Speculation has been rife in the media on the possible effect of the current recession on the U.S. birth rate. In January of this year posed this same question but now, at mid-year, unemployment is approaching 10 percent for the first time in over a quarter century, the housing “bubble” has truly burst, banks and industries that have been pillars of the economy have gone bankrupt, and consumer confidence has reached one of its lowest points in the past 50 years.
The U.S. birth rate has exhibited some remarkable swings over the past 80 years (see Figure 1).1 Two record low points occurred during two periods of serious economic crisis: the Great Depression and the somewhat less traumatic “oil shock” inflationary period of the 1970s. It is thus logical to speculate that the current period of stark economic reality and the resultant apprehension for the future will see a similar decline in births.
The U.S. birth rate reached an all-time low in 1936 when the TFR fell to 2.1 children per woman in the wake of the stock market crash of 1929. The next low occurred in 1976 when the TFR fell to another record low of 1.7. It then remained at about 1.8 for the first half of the 1980s, possibly held in check by the milder 1980s’ recession, before slowly climbing to today’s 2.1. The U.S. TFR is among the very highest of the developed countries and at a level that many low fertility countries, such as those of Europe, Japan, and South Korea, would very much like to achieve.
U.S. Total Fertility Rate, 1927-2007
Source: National Center for Health Statistics.
But will past be prologue? To what extent were economic downturns of the past really responsible for the record low birth rates of their era? In the 1920s, the TFR had already been declining rather sharply. The decrease continued at much the same pace until it hit bottom in 1936. But the question is, would it have continued down to that all-time low of 2.1 or would it have stopped declining sooner were it not for the Depression?
Similar questions can be asked regarding the 1970s. The social setting was, of course, quite different from the 1930s. Feminism was emerging, new methods of contraception had become available, and the national legalization of abortion took place in 1973. For many of these reasons, the late 1960s and 1970s represented a departure from the “baby boom” that had just preceded it when a large proportion of births were unplanned.2 But would the TFR dropped as low as 1.7 without the added impetus of inflation, not to mention long lines at the gas station?
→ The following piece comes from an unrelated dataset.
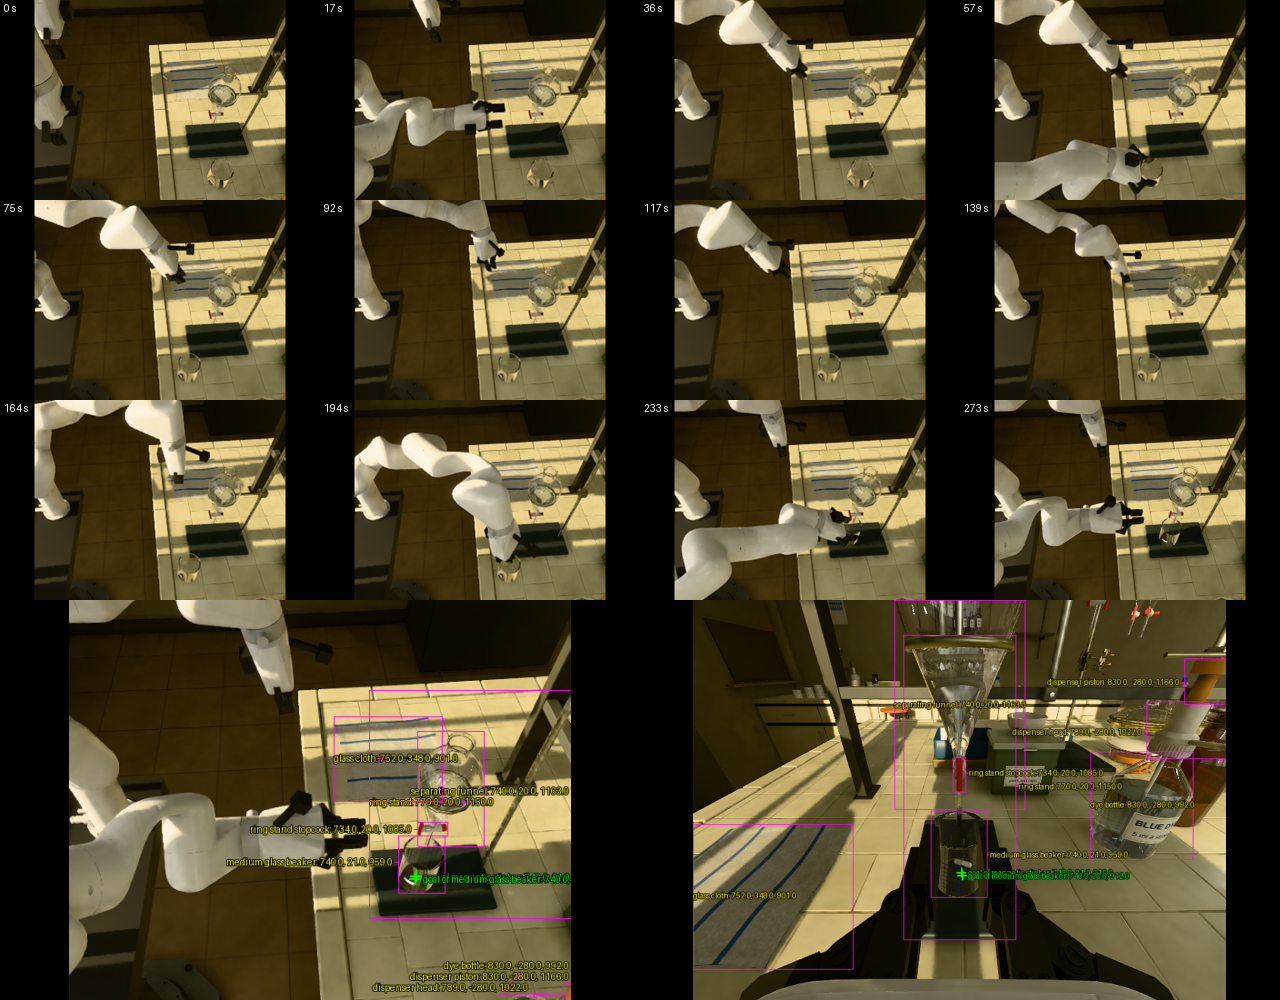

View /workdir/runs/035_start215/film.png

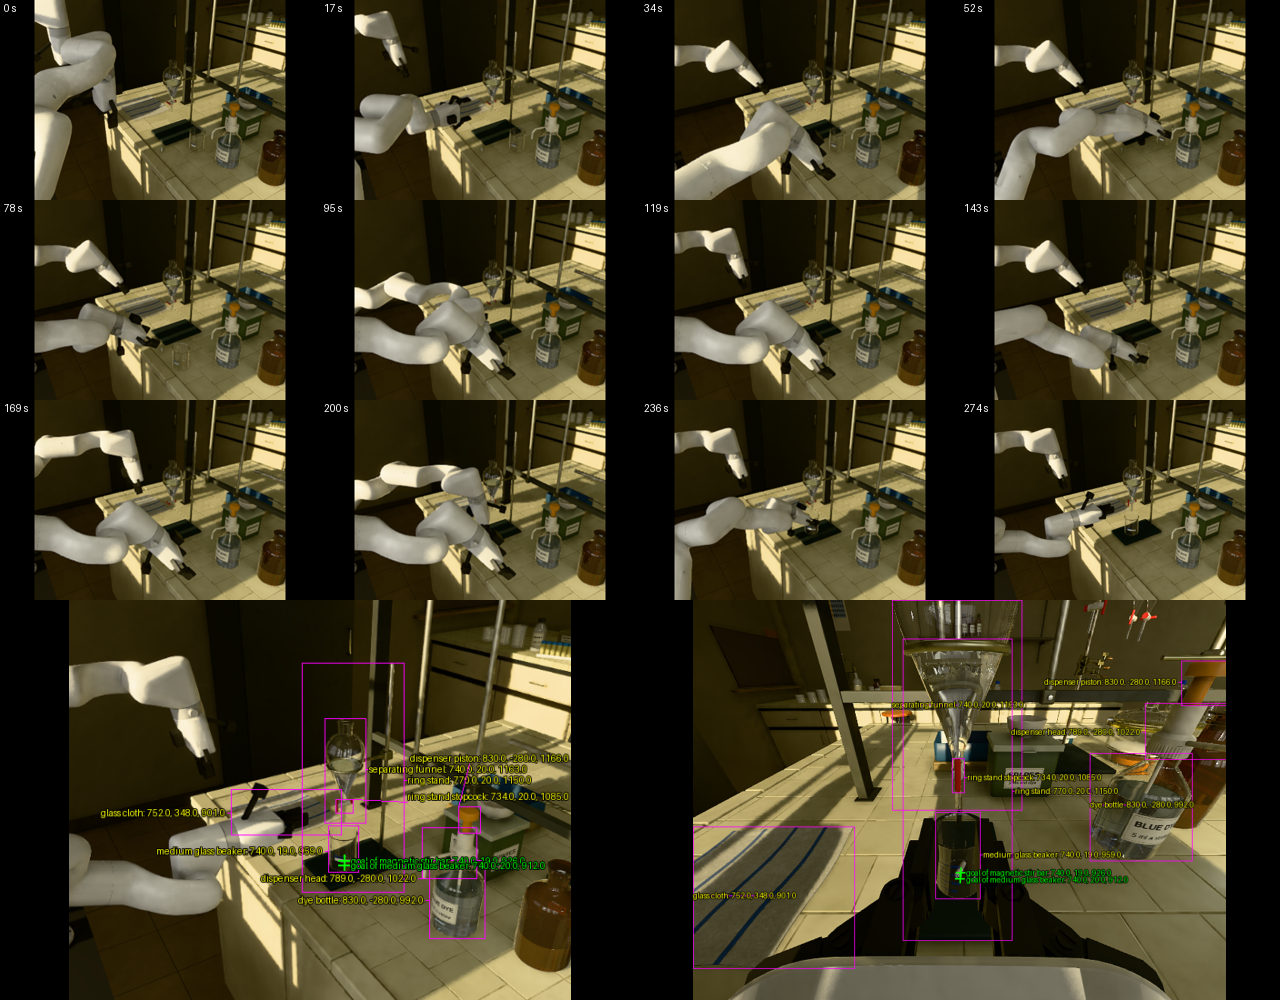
While that question can never be definitively answered, we do know that the economic setting hardly seems conducive to starting families or having additional children. Double-digit inflation during the 1970s made two-earner, two-career families a virtual necessity for many. Unemployment passed 8 percent in 1975 while the cost of housing climbed.
What about today? Can a decline in the birth rate be anticipated? In part, an answer depends on just when the current economic crisis—and the media publicity that goes with it—actually started. The unemployment rate remained under 5 percent throughout 2007 but began to rise in early 2008, about the same time that gasoline prices began their climb to $4 per gallon and higher. Any business and industry that could be seriously affected by energy prices began to suffer, particularly automobile manufacturers, airlines, trucking companies, and many more. By the fall of 2008, the housing bubble (generally defined as a sharp rise in housing prices not in line with household income nor inflation) began to burst as more and more homeowners began to default on mortgages.
U.S. Unemployment Rate, 1970-2009
Source: U.S. Bureau of Labor Statistics.
If the economic crisis can be given a start date of early 2008, then evidence of a slump in the birth rate might become apparent as early as late 2008 but could not be really conclusive until well into 2009. There is, quite naturally, some time lag in the process. The most recent national data on births available are for the 12-month period ending October 2008. Compared with the 12-month period ending October 2007, births declined by a relatively small proportion, by 0.7 percent. That does, however, represent a reversal since the period ending October 2007 when births were 1.5 percent higher than the previous similar period. The pattern of change in birth rates during these periods was similar.
One U.S. state, Arizona, reports vital data with surprising speed. In the first six months of 2009, the number of births declined to 45,008 from 48,403 in the first six months of 2008, a decrease of 7 percent. If the seasonal pattern of births follows precedent, there would be only about 92,000 births in 2009, compared with 99,215 in 2008 and about 102,000 in both 2006 and 2007. By way of background, the state’s unemployment rate rose from 5.5 percent in June 2008 to 8.7 percent in June 2009 and employment fell by nearly 200,000, a drop of 7.4 percent in just 12 months. It may be that many couples saw it coming.
It is certainly too soon to tell if this economic crisis will result in a sharp drop in the birth rate. But all the measures and indicators, along with the collapse of mainstays of the economy, are much worse than in the 1970s.
- Here, the “birth rate” is measured in terms of the total fertility rate, or TFR. The TFR represents the average number of children a woman would have during her lifetime if the rate of childbearing of a particular year remained unchanged. The TFR is also not affected by the age structure of the female population of childbearing age.
- Leon F. Bouvier, “America’s Baby Boom Generation: The Fateful Bulge,” Population Bulletin 35, no. 1 (1980).